Summary: Learning is optimized in computer models when there is an error rate of 15%. Researchers say the 85% accuracy rule may also apply to humans for optimal perceptual learning.
Source: University of Arizona
To learn new things, we must sometimes fail. But what’s the right amount of failure? New research led by the University of Arizona proposes a mathematical answer to that question.
Educators and educational scholars have long recognized that there is something of a “sweet spot” when it comes to learning. That is, we learn best when we are challenged to grasp something just outside the bounds of our existing knowledge. When a challenge is too simple, we don’t learn anything new; likewise, we don’t enhance our knowledge when a challenge is so difficult that we fail entirely or give up.
So where does the sweet spot lie? According to the new study, to be published in the journal Nature Communications, it’s when failure occurs 15% of the time. Put another way, it’s when the right answer is given 85% of the time.
“These ideas that were out there in the education field – that there is this ‘zone of proximal difficulty,’ in which you ought to be maximizing your learning – we’ve put that on a mathematical footing,” said UArizona assistant professor of psychology and cognitive science Robert Wilson, lead author of the study, titled “The Eighty Five Percent Rule for Optimal Learning.”
Wilson and his collaborators at Brown University, the University of California, Los Angeles and Princeton came up with the so-called “85% Rule” after conducting a series of machine-learning experiments in which they taught computers simple tasks, such as classifying different patterns into one of two categories or classifying photographs of handwritten digits as odd versus even numbers, or low versus high numbers.

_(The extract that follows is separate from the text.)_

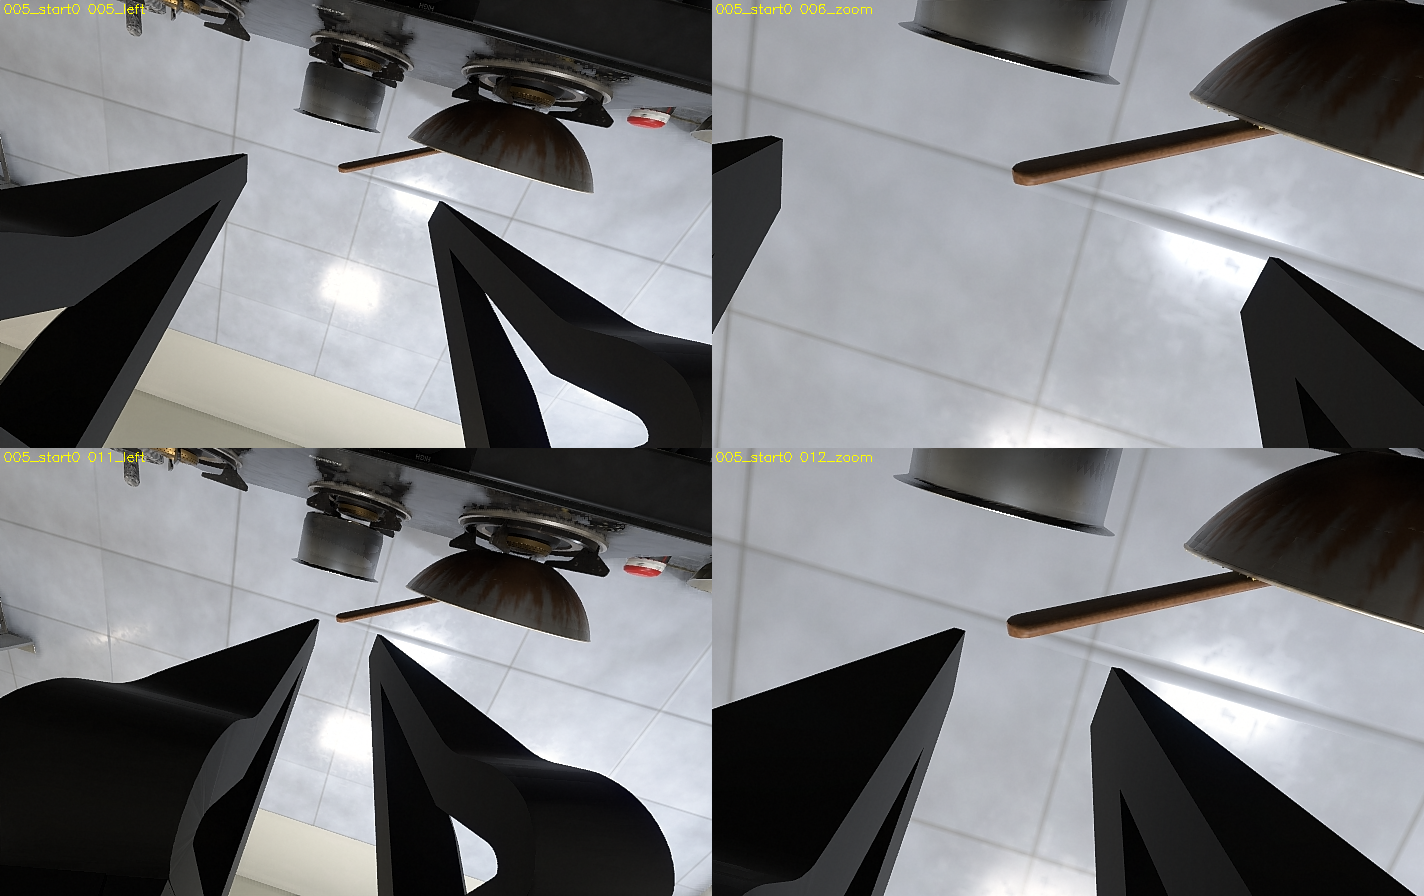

The computers learned fastest in situations in which the difficulty was such that they responded with 85% accuracy.
“If you have an error rate of 15% or accuracy of 85%, you are always maximizing your rate of learning in these two-choice tasks,” Wilson said.
When researchers looked at previous studies of animal learning, they found that the 85% Rule held true in those instances as well, Wilson said.
When we think about how humans learn, the 85% Rule would mostly likely apply to perceptual learning, in which we gradually learn through experience and examples, Wilson said. Imagine, for instance, a radiologist learning to tell the difference between images of tumors and non-tumors.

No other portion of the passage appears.